This island has required every bit of my observation. Differences are everywhere, and they are either obvious, so harder to see but easier to understand, or subtle and so disarming to realize. The natural environment is a reliable pattern of rice terraces, jungles, jumbled hills, with the occasional sea or volcano. The structure of the cities, the houses and stores and temples, are becoming familiar too, and the variations on statues and woodwork or stone decorations. The faces of people are also rewarding to look at- more often than not they smile back happily, especially at my unexpected stare out the open car window.
The result of all this observation is that, for this entire trip, I have felt like the lens of a National Geographic camera. What is missing is the narration. No charming British accent saying "Here, you are looking at a roadside cockfight. These events were traditionally an important part of Balinese culture, with men betting on the outcome. While technically outlawed, these fights are an important part of many ceremonies on the island and are thus allowed occasionally. The roosters involved are armed with a knife on one foot, thus they fight to the death. This informal (illegal) fight we are seeing here appears to be practice, and not so gruesome."
Instead of this informative narration (which you too would glean if subjected to the rampant rooster calls found everywhere on this island) the thoughts in my head, on the return walk home, go more like: "Holy shit, is that a cockfight?"
Several men have gathered in a place between buildings, a couple smoking and looking serious. I stop and stare as the roosters are pulled apart. Three tourists passing by stop as well, and other men arrive. There is much milling around and talking. About a dozen roosters sit by the road in woven cages.
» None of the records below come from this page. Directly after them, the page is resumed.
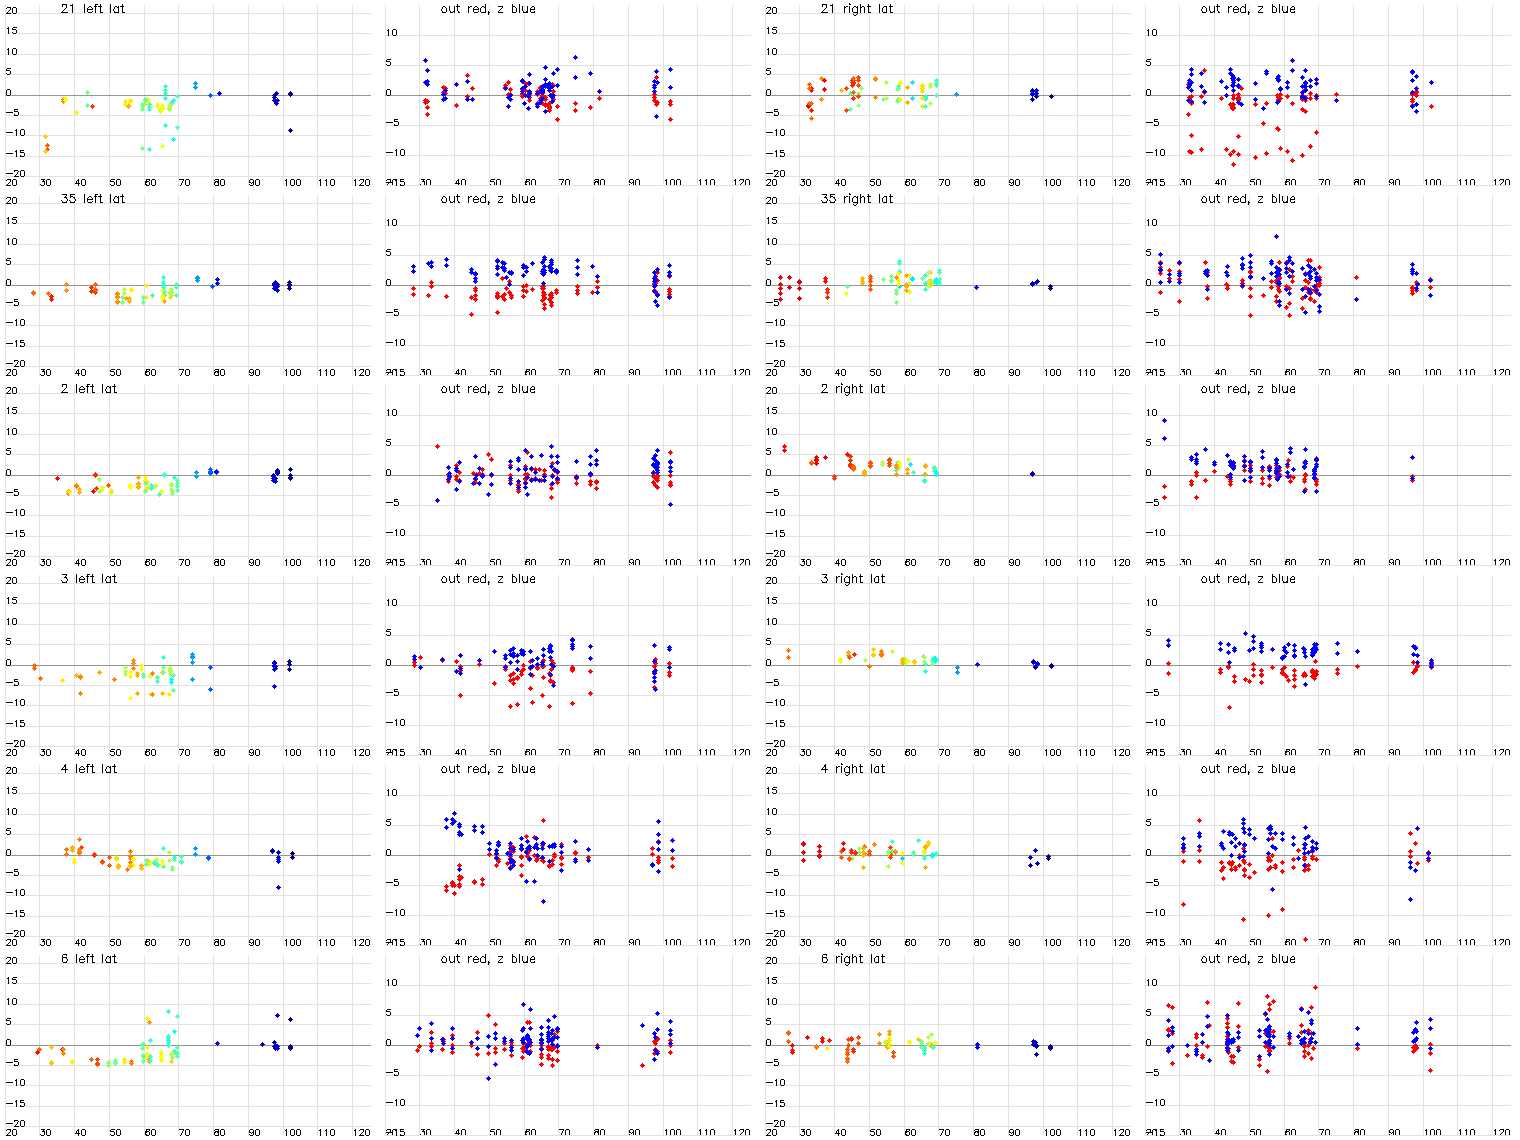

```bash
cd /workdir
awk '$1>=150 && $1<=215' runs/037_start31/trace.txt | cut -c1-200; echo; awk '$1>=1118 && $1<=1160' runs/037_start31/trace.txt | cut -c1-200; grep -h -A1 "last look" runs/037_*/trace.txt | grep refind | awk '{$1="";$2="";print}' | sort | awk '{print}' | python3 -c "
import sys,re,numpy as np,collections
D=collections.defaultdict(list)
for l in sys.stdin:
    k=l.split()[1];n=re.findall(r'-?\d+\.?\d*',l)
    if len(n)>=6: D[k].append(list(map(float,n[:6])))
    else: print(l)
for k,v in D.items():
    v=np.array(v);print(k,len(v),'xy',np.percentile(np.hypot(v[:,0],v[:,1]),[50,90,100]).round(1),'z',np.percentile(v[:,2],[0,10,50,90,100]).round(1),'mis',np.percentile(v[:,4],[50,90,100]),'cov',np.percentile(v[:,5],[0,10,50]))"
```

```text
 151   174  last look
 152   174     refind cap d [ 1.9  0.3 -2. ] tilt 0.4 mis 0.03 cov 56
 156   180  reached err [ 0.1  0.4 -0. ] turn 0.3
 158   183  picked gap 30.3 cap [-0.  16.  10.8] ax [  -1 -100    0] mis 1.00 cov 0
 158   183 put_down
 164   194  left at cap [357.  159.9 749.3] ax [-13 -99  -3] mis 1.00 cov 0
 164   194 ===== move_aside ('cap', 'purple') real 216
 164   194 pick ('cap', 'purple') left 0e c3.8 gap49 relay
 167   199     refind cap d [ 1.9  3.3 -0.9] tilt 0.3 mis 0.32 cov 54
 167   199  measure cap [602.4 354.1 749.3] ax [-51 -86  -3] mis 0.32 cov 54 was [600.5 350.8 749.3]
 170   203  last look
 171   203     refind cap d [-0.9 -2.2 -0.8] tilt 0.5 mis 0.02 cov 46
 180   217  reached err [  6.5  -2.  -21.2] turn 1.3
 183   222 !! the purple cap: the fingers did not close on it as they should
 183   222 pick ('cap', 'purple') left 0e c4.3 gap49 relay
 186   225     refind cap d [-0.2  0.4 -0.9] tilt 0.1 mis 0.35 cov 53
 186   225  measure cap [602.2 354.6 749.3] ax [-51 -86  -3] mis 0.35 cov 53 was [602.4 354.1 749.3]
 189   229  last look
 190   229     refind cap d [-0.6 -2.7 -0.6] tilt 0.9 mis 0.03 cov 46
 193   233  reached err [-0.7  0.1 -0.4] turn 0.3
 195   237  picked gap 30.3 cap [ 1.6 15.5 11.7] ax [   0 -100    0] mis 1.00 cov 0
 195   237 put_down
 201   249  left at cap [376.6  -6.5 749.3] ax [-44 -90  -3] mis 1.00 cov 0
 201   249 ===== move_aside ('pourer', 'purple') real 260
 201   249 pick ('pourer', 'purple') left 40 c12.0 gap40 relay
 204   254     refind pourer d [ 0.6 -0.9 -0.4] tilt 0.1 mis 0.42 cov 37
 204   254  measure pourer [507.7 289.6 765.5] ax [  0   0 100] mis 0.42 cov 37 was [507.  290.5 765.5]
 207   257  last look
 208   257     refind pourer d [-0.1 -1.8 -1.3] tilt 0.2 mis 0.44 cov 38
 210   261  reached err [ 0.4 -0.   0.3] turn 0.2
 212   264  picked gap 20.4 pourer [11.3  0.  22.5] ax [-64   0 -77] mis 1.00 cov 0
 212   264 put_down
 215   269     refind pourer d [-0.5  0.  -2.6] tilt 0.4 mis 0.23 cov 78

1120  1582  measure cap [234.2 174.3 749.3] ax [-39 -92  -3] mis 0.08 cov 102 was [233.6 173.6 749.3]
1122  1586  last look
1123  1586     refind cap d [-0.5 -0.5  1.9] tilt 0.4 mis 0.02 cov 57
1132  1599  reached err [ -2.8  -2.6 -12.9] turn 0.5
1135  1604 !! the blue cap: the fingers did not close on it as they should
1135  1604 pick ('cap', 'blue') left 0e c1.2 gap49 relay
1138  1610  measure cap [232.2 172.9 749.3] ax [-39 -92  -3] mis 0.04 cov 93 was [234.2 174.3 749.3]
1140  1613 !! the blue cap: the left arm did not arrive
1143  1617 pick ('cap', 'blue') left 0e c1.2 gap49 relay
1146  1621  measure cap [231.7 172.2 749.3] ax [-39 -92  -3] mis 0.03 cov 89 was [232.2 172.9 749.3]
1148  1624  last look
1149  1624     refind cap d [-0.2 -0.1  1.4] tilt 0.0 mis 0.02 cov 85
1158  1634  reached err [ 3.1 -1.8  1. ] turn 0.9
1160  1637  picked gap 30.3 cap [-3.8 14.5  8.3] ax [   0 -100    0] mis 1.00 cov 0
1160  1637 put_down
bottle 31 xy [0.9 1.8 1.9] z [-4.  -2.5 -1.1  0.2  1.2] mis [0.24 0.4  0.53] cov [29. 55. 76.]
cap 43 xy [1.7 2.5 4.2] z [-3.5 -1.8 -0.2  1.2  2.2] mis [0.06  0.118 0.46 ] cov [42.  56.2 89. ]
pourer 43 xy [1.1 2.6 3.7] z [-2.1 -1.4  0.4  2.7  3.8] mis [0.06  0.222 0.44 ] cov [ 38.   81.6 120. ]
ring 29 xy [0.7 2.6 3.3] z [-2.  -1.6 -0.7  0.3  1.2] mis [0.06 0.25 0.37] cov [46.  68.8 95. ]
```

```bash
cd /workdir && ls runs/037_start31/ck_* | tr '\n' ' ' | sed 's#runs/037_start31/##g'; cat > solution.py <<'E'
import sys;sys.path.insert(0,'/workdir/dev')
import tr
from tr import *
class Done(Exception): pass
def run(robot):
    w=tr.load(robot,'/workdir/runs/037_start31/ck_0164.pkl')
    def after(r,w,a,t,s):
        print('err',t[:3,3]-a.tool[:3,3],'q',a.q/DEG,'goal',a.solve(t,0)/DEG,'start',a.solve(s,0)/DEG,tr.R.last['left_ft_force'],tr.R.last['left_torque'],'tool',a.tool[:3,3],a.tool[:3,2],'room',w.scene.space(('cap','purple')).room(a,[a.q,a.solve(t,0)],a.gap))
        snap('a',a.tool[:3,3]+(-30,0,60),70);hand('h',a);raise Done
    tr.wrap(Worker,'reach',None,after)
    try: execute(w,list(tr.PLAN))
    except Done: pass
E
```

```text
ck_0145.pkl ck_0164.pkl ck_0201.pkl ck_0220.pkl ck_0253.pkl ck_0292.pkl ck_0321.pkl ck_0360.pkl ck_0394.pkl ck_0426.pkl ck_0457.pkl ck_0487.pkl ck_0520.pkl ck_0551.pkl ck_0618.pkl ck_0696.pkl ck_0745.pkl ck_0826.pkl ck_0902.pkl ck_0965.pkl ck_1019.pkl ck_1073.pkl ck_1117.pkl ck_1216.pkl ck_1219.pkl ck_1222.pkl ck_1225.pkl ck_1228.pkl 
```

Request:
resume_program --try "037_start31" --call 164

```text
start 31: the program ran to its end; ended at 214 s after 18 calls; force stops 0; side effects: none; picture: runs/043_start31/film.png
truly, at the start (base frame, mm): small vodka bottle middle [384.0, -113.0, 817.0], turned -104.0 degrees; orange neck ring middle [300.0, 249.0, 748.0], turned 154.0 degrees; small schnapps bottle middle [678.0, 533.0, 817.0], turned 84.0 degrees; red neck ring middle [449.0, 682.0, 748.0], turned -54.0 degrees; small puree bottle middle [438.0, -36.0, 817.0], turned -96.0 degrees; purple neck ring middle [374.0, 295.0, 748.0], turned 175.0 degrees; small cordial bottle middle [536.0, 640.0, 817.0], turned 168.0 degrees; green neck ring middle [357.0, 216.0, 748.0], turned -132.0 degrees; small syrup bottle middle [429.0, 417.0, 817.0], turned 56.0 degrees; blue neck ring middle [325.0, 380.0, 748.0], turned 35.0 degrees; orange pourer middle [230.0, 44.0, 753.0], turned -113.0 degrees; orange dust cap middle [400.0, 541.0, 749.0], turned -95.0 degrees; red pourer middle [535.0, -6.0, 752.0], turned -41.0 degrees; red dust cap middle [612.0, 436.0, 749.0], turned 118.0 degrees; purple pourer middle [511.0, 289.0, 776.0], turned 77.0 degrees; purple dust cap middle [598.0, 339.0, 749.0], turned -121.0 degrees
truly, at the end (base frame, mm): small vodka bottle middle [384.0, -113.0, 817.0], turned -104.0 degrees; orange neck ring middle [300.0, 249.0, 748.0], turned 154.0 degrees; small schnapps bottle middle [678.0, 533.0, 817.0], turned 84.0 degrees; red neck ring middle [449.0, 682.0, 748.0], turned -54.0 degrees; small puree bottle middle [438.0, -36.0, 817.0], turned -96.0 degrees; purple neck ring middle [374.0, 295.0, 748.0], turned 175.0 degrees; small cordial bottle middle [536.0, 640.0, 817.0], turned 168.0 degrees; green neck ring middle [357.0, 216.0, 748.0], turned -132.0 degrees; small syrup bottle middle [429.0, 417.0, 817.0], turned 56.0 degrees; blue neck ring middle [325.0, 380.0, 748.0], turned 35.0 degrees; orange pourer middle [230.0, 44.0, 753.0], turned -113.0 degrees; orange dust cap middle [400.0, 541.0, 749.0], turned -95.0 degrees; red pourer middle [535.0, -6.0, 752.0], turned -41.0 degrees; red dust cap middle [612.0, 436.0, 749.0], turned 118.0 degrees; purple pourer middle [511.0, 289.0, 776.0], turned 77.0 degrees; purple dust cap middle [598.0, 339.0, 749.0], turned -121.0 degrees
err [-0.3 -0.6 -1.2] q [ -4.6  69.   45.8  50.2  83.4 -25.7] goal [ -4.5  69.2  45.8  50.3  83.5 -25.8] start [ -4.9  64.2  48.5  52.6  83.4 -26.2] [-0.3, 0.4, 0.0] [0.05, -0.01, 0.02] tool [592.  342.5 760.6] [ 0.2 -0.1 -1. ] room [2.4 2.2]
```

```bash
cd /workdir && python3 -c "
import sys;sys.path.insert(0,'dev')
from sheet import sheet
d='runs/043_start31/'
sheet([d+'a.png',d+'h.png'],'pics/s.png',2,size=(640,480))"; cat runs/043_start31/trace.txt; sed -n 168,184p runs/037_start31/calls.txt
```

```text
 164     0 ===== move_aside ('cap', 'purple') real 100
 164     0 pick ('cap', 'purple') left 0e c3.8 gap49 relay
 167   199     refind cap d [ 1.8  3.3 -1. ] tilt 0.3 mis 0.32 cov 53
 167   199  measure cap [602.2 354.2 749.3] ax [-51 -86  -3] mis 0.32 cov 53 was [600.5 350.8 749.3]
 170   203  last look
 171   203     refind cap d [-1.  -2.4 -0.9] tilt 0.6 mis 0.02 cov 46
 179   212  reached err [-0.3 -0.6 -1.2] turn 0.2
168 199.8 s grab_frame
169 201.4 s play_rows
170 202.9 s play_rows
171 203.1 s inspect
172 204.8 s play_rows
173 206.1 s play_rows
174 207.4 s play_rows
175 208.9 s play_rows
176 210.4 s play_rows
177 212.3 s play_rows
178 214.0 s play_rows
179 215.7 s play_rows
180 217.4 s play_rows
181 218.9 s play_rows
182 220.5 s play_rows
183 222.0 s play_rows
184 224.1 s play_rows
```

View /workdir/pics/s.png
They cheer and lambast each other with that unchanging "Ro-roo, ro-ro-rooo" and when really ready they jump up and down. The men pull out a couple and pet them. More talk, more milling, more stroking of the roosters. The tourists depart.
Finally, a decision is made and the two competitors are set about ten feet apart, owners holding proud chests and tail feathers. Then, release, and the clear victor (I think) springs toward his foe, colored and flaming like a Chinese dragon, mane of yellow feathers extended, and drops on him in one bound. They call and claw and then the men pull them apart. Thats all there is to it.
Smiling, I wander on down the road, thinking about patterns and unpredictability, and Bali.
Friday, June 14, 2013
Temple Dog
There is a dog, on the beach here, who at several different times I thought belonged to several different people. Once, I saw him with a tall woman. Another time he trotted alongside a family of four. Today, on a walk down the beach, I have acquired him. He is a black lab with another wrinkly breed mixed in. He likes to chase chickens and prances cordially through the sand.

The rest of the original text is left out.